A mass is suspended separately by two different springs in successive order then time periods is $t_1$ and $t_2$ respectively. If it is connected by both spring as shown in figure then time period is $t_0$, the correct relation is

The correct option is D $t_0^{-2}=t_1^{-2}+t_2^{-2}$

The time period of a spring mass system as shown in figure 1 is given by
$T=2\pi \sqrt{\frac{m}{k}}$,
where k is the spring constant.

$\therefore t_1=2\pi \sqrt{\frac{m}{k_1}}....\left(i\right)$ and

$t_2=2\pi \sqrt{\frac{m}{k_2}}...\left(ii\right)$



Now, when they are connected in parallel as shown in figure 2(a), the system can be replaced by a single spring of spring constant, $k_{eff}=k_1+k_2$, as shown in figure 2(b).

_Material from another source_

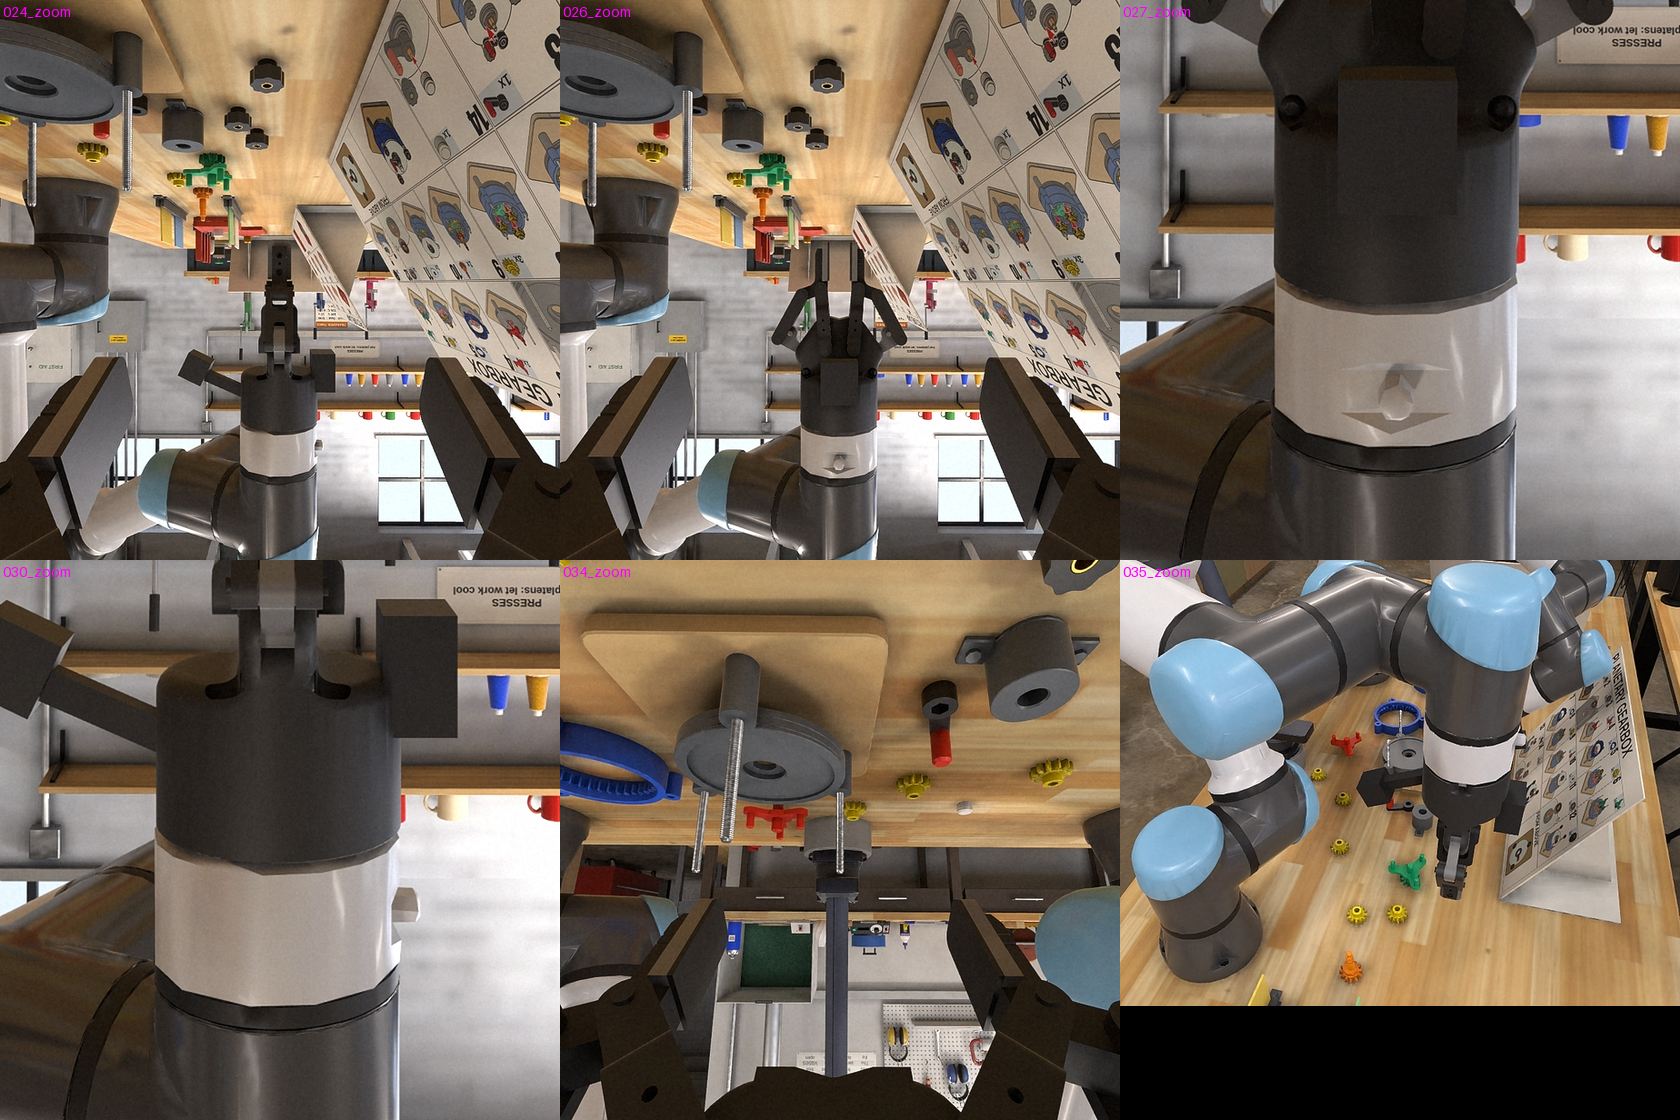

Since $mg=k_{1}x+k_{2}x=k_{eff}x$

$\therefore t_0=2\pi \sqrt{\frac{m}{k_{eff}}}=2\pi \sqrt{\frac{m}{(k_1+k_2)}}...\left(iii\right)$,

From $\left(i\right)\frac{1}{t_1^2}=\frac{1}{4{\pi }^2}\times \frac{k_1}{m}....\left(iv\right)$,

From (ii), $\frac{1}{t_2^2}=\frac{1}{4{\pi }^2}\times \frac{k_2}{m}....\left(v\right)$,

From (iii), $\frac{1}{t_0^2}=\frac{1}{4{\pi }^2}\times \frac{k_1+k_2}{m}....\left(vi\right)$,

From equations (iv) , (v) and (vi)

$\frac{1}{t_1^2}+\frac{1}{t_2^2}=\frac{1}{t_0^2};\therefore t_0^{-2}=t_1^{-2}+t_2^{-2}$
Hence, option $\left(B\right)$ is correct.